ALTA states that Moody’s report indicates that this “informal feedback” was based on reviews of around 300 mortgages from around a dozen unidentified lenders, and that many of the violations were “only technical in nature”, like spelling errors. But Moody’s is apparently concerned that the secondary market may be affected by the sheer number of violations.

There appears to be a disconnect between this reporting and the perception of Director Richard Cordray of the CFPB. In a speech at the Consumer Federation of America, Director Cordray recently said that the housing industry’s concerns about TRID appear to have been “overblown”. He said that reports from industry participants across the market seem to be indicating that implementation of the new rule is going “fairly smoothly”. He even stated that the anxieties in the market were much like the predictions of technological disasters stemming from Y2K, which never materialized.

What do we, as South Carolina attorneys, do with this information?

  1. Take some comfort in the fact that we are not the only ones struggling with TRID.
  2. Do the best we can to comply with TRID rules.
  3. Do the best we can to comply with South Carolina Supreme Court requirements that we fully disclose all funds involved in closings. I believe we must prepare and deliver closing statements, in addition to TRID required Closing Disclosures, to make the proper disclosures.
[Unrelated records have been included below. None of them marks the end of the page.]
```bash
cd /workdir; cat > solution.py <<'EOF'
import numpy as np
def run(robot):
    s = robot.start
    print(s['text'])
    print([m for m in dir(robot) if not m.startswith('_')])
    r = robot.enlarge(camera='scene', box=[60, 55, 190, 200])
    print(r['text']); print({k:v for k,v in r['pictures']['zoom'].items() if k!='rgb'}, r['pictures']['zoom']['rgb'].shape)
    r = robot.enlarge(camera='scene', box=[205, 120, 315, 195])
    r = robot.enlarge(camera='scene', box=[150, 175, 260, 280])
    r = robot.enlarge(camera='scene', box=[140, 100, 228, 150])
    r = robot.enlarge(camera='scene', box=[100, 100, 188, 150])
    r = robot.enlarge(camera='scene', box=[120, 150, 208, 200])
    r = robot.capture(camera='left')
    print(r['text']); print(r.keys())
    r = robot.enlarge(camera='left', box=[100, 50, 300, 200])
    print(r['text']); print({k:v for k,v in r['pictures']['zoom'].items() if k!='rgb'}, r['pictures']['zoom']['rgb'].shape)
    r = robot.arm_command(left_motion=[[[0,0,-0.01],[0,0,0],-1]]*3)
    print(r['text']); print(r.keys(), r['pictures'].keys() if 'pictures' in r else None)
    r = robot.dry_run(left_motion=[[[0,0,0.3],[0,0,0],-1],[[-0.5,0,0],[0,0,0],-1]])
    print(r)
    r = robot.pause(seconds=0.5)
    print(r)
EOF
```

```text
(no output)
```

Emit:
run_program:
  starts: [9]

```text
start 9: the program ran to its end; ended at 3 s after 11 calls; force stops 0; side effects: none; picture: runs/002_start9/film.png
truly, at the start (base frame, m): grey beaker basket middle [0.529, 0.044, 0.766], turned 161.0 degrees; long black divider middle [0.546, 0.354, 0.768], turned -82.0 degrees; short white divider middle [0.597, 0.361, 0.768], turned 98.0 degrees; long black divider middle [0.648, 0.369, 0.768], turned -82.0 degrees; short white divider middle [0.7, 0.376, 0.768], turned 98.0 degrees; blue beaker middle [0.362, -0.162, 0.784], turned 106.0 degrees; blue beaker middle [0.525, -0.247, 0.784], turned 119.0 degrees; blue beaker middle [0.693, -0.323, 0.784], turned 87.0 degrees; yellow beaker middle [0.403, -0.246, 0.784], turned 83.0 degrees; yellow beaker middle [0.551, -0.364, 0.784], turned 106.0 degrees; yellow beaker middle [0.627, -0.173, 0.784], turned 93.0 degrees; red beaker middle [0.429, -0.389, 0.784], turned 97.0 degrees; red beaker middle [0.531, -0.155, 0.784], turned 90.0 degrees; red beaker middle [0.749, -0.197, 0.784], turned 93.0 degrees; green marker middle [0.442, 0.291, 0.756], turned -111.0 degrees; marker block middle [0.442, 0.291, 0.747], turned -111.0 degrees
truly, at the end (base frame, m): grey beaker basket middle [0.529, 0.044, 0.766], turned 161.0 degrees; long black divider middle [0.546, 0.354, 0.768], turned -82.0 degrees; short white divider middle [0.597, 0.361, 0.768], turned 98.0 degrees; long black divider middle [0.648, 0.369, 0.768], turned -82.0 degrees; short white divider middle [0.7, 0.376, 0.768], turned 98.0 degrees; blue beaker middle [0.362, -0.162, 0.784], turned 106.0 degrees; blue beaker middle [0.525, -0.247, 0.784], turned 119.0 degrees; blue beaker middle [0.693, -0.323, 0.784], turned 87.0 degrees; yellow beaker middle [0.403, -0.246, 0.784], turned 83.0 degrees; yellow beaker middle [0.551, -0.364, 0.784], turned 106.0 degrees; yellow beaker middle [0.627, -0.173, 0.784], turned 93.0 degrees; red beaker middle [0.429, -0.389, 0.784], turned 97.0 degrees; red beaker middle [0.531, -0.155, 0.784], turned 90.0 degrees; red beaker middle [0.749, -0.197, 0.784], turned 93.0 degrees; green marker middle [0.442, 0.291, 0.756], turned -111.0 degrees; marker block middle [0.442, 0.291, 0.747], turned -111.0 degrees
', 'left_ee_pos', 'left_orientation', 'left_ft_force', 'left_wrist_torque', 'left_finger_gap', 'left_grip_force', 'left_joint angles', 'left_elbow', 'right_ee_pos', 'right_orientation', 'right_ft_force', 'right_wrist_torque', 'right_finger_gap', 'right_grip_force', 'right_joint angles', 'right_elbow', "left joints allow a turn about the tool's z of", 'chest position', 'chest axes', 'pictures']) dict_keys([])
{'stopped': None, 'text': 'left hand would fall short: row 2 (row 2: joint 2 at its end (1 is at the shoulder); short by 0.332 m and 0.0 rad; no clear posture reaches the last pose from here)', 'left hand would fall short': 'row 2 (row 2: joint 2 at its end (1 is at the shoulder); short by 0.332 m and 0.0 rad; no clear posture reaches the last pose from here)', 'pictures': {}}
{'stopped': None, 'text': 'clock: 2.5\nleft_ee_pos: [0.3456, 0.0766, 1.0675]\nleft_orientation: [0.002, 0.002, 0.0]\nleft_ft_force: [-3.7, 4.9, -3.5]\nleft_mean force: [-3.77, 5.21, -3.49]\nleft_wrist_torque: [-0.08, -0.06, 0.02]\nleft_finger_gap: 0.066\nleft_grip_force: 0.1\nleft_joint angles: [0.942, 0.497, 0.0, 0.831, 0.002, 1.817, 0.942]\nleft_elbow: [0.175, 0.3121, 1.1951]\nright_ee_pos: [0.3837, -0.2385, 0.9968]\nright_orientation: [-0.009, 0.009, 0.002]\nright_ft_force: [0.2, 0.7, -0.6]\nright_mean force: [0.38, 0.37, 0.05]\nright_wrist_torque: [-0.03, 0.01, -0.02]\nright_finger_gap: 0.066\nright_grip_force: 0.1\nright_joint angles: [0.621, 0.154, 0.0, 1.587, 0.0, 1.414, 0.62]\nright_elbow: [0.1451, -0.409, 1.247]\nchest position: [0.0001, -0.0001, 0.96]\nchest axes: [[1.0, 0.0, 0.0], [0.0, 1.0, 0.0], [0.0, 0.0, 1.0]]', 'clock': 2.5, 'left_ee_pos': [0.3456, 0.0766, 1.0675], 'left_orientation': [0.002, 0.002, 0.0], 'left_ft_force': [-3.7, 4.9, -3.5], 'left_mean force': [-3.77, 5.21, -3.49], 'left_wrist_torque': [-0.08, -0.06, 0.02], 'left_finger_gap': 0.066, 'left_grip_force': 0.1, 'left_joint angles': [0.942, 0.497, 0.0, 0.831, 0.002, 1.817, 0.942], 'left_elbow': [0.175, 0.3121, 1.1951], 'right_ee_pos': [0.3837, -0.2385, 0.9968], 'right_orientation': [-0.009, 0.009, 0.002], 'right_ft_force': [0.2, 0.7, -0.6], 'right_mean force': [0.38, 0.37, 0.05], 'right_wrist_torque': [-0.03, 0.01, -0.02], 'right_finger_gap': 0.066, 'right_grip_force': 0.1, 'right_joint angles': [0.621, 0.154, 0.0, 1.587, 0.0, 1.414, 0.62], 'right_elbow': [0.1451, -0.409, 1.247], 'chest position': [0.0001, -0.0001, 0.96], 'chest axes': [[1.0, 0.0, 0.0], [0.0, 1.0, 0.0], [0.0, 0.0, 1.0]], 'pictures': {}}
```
ALTA’s closing statements, which should be available on all the closing software programs, are excellent forms to use.
  4. Talk to each other about the struggles. Collectively, we should be able to resolve some of the problems.
  5. If you need backup on a position, call your title insurance company lawyers. They are hearing it all these days and may be able to help with a particular lender or an odd position.
  6. Lenders are attempting to shift the burden of compliance to closing attorneys through indemnity
    language being inserted in closing instructions or by separate letter. Closing attorneys should resist
    agreeing to this additional liability if at all possible. Negotiate! Be strong!

And if all else fails, I understand that NASA is taking applications for the next class of astronaut candidates. Maybe alternative employment is possible.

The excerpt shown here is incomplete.